A sequence depicting Artie's audition to be an announcer at the X Games was a two-day shoot in Piedmont Park, where a half-pipe was constructed and world-famous skateboarding icon Tony Hawk, along with Mike McGill and Sergie Ventura, wowed cast and crew with their talents. Tony Hawk, playing himself, loses his balance on the half-pipe when young Barker puts into action the old adage, "When you gotta go, you gotta go."

Two days were spent filming at the Cobb Energy Center in Atlanta, where the Deckers and their grandkids watched a classical music concert that featured the DeKalb Symphony Orchestra.

The penultimate sequence in the movie features a cameo by 86-year-old Brooklyn Dodgers pitching ace Ralph Branca in a role as a judge at a middle school music audition. Ralph Branca's appearance will delight savvy baseball fans as they watch an emotional rendering of the famous 1951 baseball radio call of "The Shot Heard Around the World," in which Ralph Branca was a key player.

For longtime baseball fan Billy Crystal, Ralph Branca's appearance was one of many highlights of the film's production.

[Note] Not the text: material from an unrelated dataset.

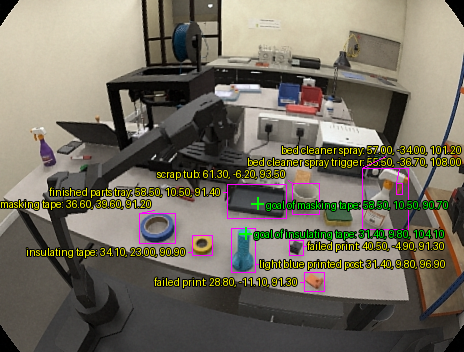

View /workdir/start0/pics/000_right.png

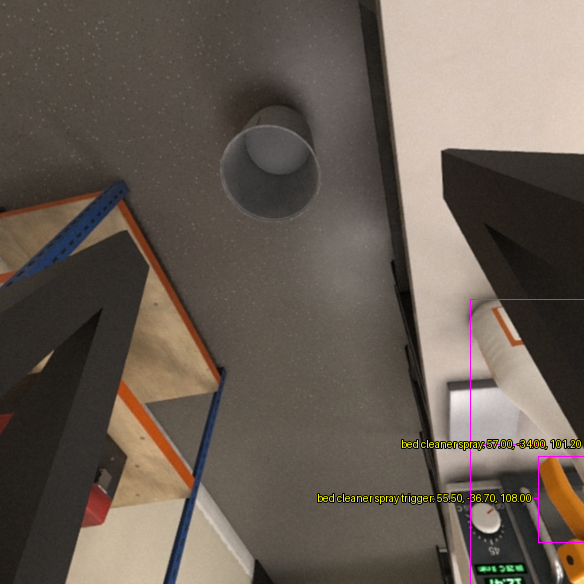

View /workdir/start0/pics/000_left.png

But first and foremost, is his and the entire Parental Guidance team's goal to bring some heartfelt laughs to all audiences, young and older. "When people leave the theatre after watching the film, I hope they say, 'I know those people; in fact, that's us," Billy Crystal says. "Parental Guidance is going to mean something different for grandparents, parents and children. And I think if you're doing that, you're doing something good."